07 March 2014

The world in a glass

Why do you drink? asks Douglas, host of this month's session. For me, there are as many answers to that as there are beers, but the one I'm singling out for this post relates to one of the few things I enjoy more than drinking new beers and that's travel.

If I had my druthers I'd spend my life hopping from place to place, ticking off cities and countries as readily as I tick off their beers. But that's not an option. And if I can't go to the beer, the next best thing is for the beer to come to me. I do my level best to mix up the nationalities of the beers written about on this blog and include as many as possible from outside the usual Irish-British-American-Belgian quadrilateral. For all that international craft beer seems to have developed a common language -- a pale ale from New Zealand is often very like one from the US -- there's a lot to learn from the little differences. It's especially interesting to try a beer from a country where the market hasn't yet stabilised into the standard styles.

So it is with this specimen. Ba Ba Boom! is very new, though comes from the venerable Frog & Rosbif brewery, best known for its chain of brewpubs in Paris and beyond. A bottle arrived courtesy of Declan, whom Dublin beer fans may remember from the Bull & Castle and Against the Grain and who now manages the Frog & Rosbif. This is the first in a planned series of limited edition IPAs, and from the outside it looks very attractive: a quirky medicinal bottle shape and the promise of Pacifica hops jazzed up with orange zest.

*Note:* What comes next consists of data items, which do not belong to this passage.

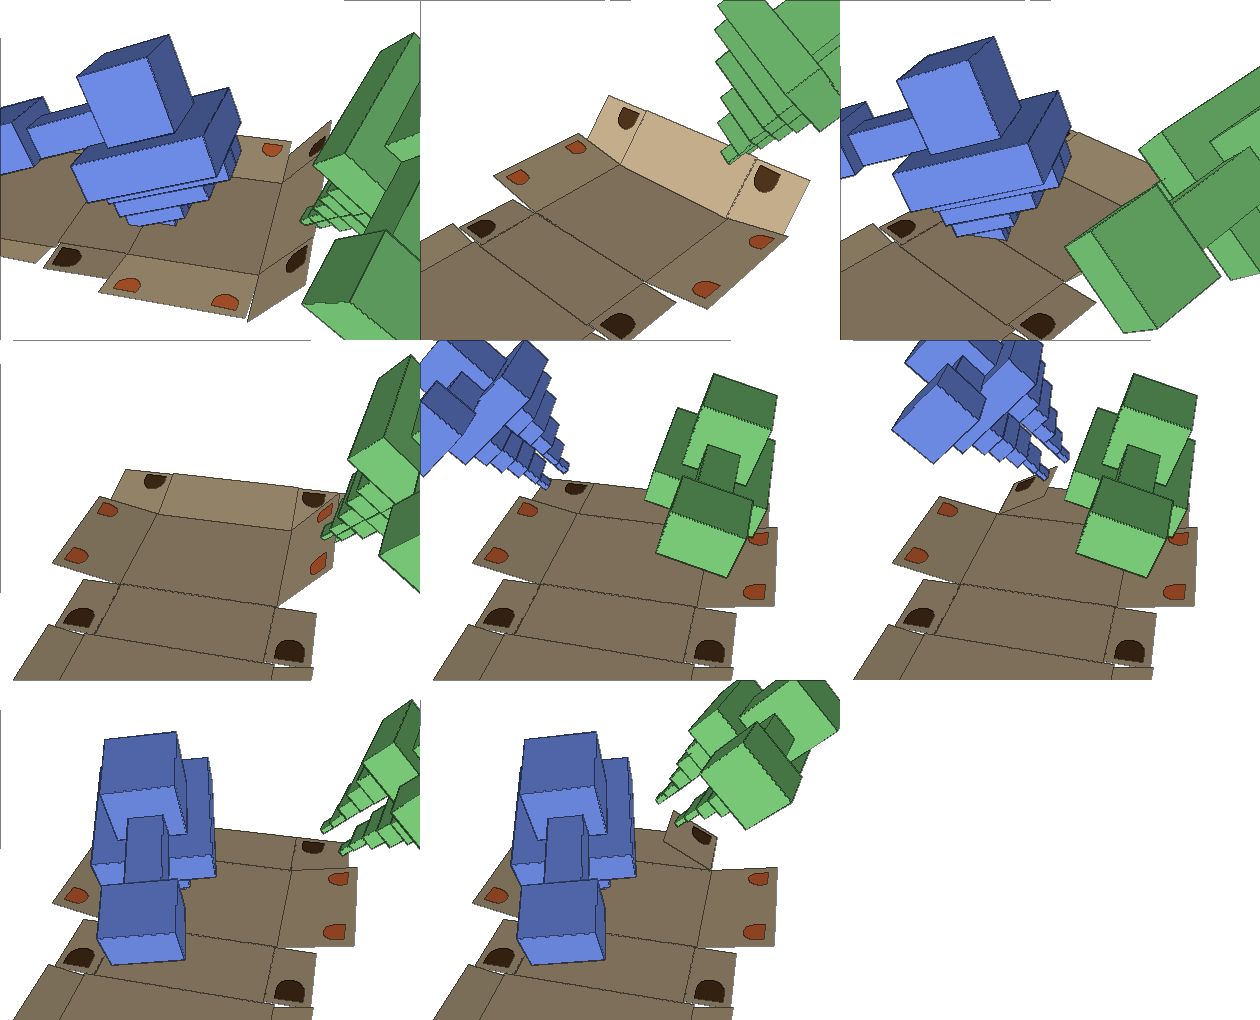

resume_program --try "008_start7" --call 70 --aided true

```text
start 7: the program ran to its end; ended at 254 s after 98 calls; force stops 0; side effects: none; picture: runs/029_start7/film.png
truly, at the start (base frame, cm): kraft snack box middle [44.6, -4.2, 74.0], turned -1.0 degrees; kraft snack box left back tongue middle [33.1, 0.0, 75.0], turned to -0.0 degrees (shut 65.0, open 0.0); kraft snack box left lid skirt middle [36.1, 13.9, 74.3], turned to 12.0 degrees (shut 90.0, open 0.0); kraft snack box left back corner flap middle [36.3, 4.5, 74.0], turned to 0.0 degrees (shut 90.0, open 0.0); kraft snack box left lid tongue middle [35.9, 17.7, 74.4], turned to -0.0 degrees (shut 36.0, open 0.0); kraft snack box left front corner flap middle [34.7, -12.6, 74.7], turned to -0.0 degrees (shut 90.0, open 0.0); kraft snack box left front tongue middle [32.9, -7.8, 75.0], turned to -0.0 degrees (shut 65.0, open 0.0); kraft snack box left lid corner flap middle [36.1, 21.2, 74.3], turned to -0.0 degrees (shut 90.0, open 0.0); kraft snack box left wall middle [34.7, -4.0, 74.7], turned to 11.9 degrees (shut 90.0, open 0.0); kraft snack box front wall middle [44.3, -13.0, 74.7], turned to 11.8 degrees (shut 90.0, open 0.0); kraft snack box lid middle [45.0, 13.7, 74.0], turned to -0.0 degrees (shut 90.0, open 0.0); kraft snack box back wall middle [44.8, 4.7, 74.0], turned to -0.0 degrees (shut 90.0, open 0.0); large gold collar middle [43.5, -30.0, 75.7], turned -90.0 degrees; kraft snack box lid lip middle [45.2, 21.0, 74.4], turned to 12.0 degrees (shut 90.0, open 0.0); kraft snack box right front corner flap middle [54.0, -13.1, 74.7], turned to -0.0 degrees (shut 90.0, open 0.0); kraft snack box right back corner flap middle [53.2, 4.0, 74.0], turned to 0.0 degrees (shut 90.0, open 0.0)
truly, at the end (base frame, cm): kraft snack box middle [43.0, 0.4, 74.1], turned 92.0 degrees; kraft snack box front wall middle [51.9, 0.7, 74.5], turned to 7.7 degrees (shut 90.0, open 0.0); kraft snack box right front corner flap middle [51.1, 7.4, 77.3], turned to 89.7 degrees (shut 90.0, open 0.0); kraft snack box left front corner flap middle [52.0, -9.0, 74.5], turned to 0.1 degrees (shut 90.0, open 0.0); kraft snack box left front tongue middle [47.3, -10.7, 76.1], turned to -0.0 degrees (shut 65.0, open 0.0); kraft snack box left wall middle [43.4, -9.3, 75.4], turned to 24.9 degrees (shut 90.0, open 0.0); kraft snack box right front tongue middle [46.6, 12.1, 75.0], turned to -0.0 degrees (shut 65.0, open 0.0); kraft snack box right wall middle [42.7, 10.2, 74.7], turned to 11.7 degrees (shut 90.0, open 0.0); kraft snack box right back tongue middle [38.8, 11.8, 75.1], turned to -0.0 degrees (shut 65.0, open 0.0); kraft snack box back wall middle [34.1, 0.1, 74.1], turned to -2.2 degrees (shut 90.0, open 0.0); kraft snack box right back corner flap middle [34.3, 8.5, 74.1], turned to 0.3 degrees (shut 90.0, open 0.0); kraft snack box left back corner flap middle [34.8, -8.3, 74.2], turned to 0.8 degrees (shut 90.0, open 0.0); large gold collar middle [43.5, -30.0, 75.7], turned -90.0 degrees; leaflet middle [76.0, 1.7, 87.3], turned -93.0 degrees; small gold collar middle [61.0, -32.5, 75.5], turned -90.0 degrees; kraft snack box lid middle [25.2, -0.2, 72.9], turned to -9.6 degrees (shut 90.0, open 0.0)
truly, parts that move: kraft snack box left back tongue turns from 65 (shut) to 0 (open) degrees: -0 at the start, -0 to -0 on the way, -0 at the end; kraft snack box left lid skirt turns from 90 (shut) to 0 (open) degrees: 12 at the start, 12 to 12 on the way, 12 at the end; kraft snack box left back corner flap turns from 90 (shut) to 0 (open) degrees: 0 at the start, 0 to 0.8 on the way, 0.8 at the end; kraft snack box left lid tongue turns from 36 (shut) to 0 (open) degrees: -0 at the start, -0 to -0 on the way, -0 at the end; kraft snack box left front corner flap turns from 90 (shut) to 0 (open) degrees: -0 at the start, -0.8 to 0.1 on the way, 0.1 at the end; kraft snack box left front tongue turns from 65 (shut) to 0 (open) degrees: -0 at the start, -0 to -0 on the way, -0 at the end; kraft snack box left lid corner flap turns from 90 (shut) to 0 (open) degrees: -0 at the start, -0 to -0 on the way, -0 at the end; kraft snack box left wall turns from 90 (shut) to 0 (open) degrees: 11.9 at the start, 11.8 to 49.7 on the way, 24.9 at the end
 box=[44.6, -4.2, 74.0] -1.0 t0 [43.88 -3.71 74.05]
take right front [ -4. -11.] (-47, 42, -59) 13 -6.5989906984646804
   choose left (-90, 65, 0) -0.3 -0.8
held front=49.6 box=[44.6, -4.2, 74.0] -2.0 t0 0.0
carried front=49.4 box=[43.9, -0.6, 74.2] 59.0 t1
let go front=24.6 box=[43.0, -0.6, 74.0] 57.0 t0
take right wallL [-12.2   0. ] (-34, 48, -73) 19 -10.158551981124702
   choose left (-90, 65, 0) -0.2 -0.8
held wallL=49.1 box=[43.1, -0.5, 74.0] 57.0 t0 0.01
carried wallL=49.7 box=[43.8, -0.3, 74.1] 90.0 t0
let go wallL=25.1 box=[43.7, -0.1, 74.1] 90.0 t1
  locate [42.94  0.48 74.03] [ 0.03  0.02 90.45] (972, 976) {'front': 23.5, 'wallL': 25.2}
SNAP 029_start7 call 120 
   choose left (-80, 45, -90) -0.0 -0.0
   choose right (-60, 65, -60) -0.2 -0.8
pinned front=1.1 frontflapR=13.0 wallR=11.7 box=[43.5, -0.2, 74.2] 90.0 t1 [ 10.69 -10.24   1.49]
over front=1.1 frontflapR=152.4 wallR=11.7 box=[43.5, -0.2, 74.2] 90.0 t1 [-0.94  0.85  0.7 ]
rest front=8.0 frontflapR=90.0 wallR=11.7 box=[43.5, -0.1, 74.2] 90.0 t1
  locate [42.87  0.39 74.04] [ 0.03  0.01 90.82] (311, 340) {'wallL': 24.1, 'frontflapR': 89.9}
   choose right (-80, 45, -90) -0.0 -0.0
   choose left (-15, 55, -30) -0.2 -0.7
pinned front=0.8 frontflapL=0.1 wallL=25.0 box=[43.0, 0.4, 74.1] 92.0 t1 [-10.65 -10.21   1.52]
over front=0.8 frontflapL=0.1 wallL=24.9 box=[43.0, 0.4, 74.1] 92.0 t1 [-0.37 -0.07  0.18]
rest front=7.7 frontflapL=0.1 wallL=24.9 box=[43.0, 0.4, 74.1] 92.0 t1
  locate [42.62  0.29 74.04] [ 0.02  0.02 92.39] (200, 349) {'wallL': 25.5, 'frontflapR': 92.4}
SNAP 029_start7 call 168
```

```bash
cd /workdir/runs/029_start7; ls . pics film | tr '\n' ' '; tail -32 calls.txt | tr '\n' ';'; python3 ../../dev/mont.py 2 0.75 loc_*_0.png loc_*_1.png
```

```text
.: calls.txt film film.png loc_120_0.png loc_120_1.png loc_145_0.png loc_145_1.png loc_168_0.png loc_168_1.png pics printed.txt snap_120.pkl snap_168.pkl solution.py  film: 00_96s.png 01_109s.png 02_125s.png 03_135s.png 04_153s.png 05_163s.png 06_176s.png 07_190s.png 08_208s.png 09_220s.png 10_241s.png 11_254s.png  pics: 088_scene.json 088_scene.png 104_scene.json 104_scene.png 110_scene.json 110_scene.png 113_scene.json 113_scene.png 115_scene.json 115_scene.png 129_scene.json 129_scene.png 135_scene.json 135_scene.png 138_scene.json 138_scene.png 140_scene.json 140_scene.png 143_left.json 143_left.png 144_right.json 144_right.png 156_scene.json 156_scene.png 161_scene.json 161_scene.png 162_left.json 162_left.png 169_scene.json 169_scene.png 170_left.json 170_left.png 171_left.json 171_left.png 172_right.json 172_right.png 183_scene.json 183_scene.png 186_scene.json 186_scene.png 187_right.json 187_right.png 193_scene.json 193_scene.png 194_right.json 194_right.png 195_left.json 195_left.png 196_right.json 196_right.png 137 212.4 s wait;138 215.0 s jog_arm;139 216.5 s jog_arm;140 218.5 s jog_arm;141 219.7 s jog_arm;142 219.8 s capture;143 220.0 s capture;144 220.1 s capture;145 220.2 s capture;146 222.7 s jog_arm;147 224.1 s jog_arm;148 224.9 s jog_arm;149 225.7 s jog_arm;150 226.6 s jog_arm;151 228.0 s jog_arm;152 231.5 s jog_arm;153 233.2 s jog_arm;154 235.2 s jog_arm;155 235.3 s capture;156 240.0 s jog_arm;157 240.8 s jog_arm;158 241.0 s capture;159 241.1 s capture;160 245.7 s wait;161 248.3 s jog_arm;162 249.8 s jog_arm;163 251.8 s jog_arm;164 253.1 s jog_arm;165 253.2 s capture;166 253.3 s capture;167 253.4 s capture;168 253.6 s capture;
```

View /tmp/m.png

What comes out is a translucent pale amber beer with a distinct orangeyness in the aroma: mildly sherbety and sweet. It unravels a bit on tasting with a hulking great mass of diacetyl sitting greasily in the middle, exuding butterscotch and toffee and refusing to let the hop flavours past. It's not by any means unpleasant, but for a beer that strongly implies it's a hop bomb it doesn't seem to be what the brewer intended. A barely noticeable pithiness hangs around in the finish, a ghost of what could have been.

Worth travelling to Paris for? No, but there's a city whose beer scene seems to be exploding at the moment. I'm looking forward to the next in the Frog Hero Hops series, regardless of where I end up drinking it.